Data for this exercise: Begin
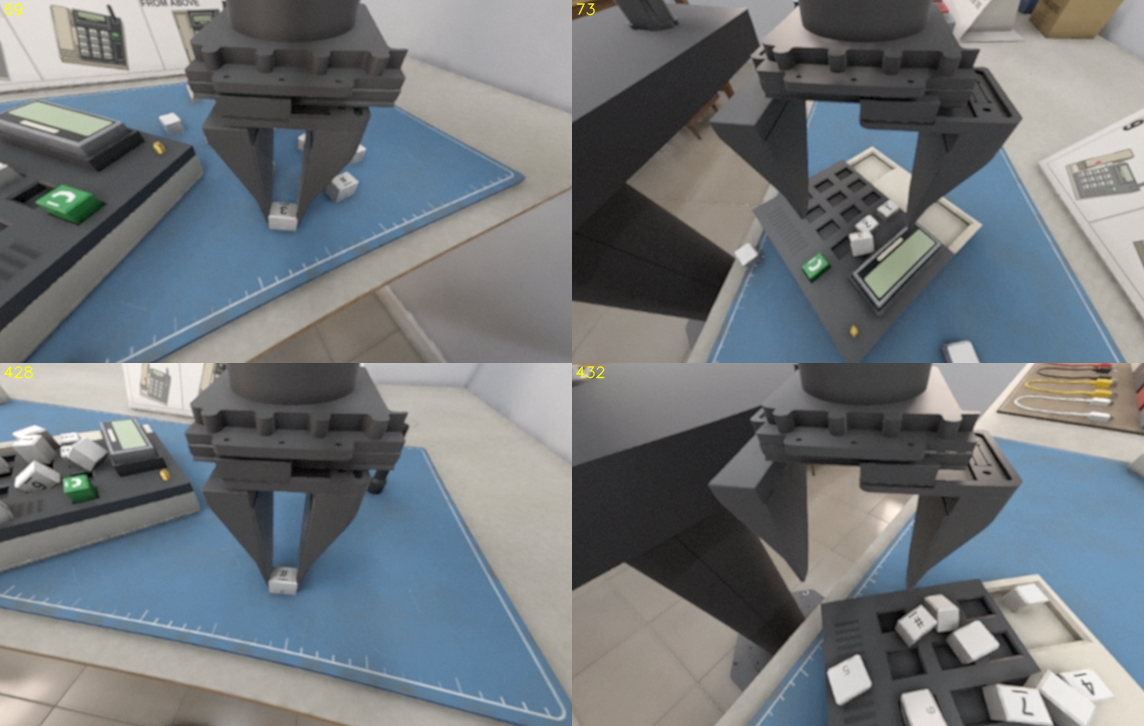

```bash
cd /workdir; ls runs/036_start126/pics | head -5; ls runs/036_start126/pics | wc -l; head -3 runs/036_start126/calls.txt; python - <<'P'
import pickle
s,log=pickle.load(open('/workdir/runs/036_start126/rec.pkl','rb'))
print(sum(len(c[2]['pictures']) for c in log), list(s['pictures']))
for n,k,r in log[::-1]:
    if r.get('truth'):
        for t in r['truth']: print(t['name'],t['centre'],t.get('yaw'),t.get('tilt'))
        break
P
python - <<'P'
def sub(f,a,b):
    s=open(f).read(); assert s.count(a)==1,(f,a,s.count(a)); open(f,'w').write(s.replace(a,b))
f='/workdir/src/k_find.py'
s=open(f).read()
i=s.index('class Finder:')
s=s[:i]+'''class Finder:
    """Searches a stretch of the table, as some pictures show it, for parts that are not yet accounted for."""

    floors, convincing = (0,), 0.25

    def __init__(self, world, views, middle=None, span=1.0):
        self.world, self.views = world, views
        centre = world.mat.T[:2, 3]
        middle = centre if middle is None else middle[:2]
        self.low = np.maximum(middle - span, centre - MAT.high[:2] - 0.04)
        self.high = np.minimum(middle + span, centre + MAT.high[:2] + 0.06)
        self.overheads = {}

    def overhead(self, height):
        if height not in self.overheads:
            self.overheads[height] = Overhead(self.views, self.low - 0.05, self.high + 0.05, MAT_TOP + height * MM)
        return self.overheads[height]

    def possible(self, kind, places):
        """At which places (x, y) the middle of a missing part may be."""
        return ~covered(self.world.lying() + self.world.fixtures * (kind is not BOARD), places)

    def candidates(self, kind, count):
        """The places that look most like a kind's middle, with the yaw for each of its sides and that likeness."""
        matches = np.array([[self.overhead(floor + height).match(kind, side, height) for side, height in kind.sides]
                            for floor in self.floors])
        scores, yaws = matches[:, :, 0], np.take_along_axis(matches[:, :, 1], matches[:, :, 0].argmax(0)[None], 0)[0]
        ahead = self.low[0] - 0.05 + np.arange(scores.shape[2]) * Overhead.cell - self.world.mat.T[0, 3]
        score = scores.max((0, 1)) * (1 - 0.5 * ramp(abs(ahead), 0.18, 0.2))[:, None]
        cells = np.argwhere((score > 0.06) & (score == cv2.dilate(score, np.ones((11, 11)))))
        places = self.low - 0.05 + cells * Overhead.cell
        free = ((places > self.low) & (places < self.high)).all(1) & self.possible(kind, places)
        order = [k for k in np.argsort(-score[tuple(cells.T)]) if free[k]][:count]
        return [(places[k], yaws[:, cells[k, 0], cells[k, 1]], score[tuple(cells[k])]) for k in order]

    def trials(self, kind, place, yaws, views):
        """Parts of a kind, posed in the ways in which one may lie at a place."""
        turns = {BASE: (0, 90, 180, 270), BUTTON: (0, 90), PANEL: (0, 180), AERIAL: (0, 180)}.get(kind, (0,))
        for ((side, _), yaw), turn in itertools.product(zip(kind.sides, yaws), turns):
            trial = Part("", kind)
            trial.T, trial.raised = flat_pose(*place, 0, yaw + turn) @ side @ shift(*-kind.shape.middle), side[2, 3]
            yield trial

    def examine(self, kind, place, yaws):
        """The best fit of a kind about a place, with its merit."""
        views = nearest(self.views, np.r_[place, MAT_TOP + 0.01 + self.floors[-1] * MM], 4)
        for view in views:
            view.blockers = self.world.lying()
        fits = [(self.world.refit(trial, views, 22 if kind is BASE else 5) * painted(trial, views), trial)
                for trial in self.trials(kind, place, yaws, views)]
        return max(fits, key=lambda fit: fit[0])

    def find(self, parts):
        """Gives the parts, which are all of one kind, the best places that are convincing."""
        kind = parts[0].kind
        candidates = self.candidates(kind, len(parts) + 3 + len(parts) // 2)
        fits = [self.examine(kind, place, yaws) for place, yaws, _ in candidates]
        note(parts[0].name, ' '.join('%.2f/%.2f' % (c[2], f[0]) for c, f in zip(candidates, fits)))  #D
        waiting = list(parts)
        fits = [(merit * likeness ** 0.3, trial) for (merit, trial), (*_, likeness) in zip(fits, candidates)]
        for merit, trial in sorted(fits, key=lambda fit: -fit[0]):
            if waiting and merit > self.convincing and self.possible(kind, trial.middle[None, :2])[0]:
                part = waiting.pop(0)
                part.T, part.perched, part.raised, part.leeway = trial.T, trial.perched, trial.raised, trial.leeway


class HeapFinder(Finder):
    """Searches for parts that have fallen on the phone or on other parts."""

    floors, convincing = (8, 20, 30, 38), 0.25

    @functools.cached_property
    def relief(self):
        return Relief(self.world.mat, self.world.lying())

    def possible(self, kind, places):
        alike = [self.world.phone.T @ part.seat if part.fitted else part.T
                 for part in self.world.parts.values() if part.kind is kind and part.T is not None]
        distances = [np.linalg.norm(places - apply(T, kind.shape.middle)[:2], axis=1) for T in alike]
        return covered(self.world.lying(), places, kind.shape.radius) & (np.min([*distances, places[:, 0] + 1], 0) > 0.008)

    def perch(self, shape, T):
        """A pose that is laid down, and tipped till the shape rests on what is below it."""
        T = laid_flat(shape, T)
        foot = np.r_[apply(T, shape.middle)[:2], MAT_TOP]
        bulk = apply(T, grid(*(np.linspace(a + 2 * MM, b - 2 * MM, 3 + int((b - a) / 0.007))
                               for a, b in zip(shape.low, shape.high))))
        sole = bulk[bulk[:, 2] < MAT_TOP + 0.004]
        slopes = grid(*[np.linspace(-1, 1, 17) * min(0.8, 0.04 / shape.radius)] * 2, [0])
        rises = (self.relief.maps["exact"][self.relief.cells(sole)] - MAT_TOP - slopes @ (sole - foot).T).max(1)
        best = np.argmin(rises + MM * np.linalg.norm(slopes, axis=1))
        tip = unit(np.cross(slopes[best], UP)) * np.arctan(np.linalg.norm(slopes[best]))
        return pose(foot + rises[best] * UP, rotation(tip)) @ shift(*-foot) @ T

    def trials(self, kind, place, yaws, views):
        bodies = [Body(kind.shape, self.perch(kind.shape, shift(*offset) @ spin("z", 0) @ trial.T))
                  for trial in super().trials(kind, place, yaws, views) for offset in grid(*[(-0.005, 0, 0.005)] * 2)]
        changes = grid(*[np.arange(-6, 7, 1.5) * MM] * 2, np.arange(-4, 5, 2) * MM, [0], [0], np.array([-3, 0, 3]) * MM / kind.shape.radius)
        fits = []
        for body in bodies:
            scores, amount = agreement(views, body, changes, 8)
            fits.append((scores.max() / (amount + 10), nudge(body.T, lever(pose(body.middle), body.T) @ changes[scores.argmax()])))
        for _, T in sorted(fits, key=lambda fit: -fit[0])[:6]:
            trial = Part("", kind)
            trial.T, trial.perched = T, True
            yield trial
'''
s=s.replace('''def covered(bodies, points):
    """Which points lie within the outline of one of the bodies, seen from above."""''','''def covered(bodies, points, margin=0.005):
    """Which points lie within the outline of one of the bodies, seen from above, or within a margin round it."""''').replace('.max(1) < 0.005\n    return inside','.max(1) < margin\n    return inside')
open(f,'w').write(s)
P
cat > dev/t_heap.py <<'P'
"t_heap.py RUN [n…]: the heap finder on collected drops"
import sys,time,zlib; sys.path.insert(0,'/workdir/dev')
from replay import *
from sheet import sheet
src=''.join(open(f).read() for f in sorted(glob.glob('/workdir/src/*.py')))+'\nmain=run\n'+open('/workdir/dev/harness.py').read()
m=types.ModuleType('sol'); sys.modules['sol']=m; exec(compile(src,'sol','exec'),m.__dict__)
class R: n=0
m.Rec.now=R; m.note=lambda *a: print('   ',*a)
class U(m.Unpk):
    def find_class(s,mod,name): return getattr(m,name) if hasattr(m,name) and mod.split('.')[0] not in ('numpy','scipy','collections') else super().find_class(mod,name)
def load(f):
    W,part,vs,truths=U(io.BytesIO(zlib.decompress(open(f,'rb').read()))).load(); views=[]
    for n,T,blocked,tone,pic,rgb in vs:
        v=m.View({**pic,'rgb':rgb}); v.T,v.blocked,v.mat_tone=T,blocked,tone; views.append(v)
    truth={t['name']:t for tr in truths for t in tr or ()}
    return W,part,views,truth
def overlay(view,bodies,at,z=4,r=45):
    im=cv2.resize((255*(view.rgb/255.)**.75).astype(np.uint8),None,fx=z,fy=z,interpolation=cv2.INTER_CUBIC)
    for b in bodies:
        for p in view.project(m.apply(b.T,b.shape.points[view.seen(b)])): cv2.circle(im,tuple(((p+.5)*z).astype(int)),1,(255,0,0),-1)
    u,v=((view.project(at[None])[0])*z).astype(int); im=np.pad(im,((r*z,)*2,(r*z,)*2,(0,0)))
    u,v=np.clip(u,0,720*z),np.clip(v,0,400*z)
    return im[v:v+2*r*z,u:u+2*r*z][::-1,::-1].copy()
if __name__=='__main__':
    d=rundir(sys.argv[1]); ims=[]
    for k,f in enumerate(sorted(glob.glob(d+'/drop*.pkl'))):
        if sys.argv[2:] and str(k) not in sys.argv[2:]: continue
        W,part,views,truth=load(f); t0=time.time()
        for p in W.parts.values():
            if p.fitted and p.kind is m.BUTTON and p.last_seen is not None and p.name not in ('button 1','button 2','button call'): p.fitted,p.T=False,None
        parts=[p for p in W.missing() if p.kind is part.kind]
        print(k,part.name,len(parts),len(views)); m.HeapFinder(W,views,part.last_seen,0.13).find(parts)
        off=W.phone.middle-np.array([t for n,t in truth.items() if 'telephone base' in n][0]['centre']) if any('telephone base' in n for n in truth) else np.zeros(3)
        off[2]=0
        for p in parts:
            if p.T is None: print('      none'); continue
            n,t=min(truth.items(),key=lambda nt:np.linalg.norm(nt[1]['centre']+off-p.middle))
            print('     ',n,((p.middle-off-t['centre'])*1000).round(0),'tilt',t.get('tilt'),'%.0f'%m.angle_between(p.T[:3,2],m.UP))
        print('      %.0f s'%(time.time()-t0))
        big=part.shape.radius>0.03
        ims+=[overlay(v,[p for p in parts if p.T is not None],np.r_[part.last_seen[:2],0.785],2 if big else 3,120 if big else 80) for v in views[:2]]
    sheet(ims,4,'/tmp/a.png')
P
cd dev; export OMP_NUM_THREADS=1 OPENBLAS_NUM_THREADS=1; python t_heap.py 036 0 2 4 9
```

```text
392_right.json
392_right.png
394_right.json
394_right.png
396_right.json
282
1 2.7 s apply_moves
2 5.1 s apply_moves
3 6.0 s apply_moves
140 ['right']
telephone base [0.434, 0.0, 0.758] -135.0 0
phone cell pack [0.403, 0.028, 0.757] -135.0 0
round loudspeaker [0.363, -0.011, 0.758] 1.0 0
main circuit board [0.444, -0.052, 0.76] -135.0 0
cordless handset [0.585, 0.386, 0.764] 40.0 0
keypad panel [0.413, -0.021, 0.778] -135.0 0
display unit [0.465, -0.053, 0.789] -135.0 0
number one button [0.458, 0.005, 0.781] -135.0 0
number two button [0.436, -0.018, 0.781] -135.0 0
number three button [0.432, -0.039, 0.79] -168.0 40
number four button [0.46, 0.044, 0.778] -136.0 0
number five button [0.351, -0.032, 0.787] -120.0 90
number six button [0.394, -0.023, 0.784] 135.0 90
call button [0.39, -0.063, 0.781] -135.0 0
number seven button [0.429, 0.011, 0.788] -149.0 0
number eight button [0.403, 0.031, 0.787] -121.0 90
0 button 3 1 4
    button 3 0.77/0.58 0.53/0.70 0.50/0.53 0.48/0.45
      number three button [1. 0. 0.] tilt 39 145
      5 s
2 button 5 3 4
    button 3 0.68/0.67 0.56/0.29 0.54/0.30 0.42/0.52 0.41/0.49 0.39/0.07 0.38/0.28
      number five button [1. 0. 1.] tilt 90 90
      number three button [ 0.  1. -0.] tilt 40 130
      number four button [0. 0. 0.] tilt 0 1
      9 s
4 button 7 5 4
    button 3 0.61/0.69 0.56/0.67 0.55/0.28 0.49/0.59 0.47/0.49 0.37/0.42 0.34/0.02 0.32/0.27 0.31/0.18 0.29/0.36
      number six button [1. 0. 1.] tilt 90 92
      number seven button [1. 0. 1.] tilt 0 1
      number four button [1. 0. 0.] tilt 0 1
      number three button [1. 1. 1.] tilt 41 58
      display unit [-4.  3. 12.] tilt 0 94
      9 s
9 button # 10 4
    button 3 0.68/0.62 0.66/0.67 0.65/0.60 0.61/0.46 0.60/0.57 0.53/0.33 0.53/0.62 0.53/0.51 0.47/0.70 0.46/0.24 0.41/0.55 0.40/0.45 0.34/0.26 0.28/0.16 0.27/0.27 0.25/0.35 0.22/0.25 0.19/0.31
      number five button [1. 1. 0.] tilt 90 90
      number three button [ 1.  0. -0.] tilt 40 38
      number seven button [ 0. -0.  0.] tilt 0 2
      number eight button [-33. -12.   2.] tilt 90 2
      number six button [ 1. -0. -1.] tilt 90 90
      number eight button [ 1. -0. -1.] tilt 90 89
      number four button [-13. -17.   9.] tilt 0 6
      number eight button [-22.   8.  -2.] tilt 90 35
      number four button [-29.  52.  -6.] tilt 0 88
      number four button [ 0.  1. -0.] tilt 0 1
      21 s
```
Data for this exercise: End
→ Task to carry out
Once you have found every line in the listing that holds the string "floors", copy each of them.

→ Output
    floors, convincing = (0,), 0.25
                            for floor in self.floors])
        views = nearest(self.views, np.r_[place, MAT_TOP + 0.01 + self.floors[-1] * MM], 4)
    floors, convincing = (8, 20, 30, 38), 0.25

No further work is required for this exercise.